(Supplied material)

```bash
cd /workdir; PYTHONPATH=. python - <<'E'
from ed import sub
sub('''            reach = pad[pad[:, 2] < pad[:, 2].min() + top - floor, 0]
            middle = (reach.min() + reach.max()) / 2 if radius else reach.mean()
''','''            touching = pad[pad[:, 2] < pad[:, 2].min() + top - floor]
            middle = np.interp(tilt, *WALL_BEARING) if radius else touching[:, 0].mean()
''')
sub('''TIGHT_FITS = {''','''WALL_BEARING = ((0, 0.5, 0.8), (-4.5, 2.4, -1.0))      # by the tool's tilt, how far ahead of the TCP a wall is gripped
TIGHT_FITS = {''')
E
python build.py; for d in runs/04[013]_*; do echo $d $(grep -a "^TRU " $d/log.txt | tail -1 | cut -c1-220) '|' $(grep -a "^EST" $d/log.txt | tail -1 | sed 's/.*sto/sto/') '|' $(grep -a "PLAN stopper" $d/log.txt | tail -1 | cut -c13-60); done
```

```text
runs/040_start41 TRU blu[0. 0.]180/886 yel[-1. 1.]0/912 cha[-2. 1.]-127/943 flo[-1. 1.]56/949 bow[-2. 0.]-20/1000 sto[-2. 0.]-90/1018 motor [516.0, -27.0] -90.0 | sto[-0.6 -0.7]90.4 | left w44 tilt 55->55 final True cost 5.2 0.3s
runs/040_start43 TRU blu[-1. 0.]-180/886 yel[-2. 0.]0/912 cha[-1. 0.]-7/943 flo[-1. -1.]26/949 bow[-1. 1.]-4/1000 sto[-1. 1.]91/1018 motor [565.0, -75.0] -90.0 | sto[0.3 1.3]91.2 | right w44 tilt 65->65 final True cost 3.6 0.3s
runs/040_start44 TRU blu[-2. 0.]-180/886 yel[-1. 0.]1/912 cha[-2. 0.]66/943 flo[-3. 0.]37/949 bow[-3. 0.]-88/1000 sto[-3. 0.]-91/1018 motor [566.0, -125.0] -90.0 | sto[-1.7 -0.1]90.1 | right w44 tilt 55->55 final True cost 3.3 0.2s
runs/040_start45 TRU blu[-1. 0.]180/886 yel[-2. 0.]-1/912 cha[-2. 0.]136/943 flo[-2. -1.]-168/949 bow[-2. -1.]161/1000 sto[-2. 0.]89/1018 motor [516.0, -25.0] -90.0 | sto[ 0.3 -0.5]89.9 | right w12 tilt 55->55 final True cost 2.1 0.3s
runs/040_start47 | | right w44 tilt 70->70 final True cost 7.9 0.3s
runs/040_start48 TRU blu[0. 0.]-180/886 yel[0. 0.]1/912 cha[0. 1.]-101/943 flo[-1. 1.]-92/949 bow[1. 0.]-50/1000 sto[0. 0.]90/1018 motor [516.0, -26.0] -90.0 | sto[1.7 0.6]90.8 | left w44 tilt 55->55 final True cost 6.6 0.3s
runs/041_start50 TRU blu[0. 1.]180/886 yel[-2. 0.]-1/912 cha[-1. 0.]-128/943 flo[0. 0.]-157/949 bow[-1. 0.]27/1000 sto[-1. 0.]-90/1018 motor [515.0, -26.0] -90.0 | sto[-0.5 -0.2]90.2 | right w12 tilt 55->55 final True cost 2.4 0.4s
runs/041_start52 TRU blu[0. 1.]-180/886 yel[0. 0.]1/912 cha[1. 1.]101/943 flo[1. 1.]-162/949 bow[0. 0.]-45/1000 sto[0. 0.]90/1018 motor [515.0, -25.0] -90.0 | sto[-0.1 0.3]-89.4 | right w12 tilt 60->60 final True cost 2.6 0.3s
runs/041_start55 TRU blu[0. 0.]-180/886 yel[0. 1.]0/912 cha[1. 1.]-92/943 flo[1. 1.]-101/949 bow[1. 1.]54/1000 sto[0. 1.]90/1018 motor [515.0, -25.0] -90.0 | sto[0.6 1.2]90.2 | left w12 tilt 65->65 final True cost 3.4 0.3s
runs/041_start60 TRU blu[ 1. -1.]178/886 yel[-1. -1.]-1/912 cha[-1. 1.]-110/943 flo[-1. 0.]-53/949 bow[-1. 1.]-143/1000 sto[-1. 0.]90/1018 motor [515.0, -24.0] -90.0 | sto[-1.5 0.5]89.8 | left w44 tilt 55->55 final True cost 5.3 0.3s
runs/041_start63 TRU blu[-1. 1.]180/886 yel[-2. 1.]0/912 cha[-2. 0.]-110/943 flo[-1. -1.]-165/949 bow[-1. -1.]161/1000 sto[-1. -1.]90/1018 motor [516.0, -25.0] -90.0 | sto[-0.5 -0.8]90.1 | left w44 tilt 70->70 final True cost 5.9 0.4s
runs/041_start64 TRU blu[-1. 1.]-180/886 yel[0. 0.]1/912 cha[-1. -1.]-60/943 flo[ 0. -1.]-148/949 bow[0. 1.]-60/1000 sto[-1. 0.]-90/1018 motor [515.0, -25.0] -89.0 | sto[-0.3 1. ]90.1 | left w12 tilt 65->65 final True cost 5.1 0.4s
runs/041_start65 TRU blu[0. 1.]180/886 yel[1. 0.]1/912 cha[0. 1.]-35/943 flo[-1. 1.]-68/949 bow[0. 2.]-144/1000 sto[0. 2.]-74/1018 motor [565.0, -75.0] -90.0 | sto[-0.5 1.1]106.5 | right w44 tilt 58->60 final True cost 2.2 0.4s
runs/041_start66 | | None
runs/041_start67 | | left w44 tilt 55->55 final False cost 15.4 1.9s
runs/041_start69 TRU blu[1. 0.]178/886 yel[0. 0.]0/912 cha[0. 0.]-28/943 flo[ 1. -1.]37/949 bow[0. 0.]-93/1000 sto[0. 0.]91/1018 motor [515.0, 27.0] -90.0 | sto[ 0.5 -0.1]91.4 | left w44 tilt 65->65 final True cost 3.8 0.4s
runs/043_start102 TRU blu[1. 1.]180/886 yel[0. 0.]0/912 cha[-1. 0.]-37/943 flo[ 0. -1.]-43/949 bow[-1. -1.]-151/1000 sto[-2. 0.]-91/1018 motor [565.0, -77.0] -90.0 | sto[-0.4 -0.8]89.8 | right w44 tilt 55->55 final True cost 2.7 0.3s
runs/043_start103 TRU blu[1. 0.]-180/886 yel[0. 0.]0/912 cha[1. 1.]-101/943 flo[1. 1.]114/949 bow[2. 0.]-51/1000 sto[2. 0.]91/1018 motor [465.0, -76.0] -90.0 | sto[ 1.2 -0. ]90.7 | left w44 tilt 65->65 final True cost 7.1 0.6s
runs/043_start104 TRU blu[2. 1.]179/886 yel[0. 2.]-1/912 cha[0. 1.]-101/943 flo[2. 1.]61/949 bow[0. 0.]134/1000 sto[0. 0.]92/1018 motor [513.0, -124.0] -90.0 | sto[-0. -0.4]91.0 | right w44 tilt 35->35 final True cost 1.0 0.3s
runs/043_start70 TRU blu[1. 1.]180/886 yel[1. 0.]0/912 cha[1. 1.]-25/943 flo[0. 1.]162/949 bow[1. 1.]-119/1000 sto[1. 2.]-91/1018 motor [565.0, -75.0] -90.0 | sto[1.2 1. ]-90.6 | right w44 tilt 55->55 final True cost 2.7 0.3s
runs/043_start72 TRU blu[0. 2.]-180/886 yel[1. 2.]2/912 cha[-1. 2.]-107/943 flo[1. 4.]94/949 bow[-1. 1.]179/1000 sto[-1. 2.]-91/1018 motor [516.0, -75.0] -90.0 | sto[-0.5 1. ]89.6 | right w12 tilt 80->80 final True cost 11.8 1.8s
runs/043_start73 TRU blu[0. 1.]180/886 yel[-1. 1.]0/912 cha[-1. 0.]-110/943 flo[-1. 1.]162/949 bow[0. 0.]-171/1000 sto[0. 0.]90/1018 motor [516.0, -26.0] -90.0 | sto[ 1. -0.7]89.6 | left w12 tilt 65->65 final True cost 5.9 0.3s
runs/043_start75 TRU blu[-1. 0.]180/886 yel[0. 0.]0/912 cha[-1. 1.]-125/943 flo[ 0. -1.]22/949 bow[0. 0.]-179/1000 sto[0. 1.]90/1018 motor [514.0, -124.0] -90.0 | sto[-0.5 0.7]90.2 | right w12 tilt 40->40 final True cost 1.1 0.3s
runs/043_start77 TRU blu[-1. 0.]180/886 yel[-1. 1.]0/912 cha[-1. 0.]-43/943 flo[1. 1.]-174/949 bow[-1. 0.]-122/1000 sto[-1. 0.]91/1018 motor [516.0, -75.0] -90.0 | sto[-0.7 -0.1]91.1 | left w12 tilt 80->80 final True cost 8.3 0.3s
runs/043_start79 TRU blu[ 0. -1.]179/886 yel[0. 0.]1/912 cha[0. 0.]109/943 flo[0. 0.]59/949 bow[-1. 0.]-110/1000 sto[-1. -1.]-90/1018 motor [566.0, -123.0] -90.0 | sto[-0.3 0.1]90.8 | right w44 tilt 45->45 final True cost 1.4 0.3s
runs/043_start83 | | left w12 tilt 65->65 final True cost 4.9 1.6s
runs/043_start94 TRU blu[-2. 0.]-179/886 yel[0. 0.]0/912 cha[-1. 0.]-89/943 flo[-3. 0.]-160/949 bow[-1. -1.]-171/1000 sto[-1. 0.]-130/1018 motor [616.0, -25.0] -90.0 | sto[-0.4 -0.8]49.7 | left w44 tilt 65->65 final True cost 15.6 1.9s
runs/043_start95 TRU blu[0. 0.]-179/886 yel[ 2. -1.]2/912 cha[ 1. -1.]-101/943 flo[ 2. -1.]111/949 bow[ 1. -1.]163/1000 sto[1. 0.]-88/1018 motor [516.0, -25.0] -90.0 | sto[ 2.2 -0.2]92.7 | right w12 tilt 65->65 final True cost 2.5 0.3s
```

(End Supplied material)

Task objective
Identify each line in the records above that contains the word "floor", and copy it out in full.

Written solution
sub('''            reach = pad[pad[:, 2] < pad[:, 2].min() + top - floor, 0]
''','''            touching = pad[pad[:, 2] < pad[:, 2].min() + top - floor]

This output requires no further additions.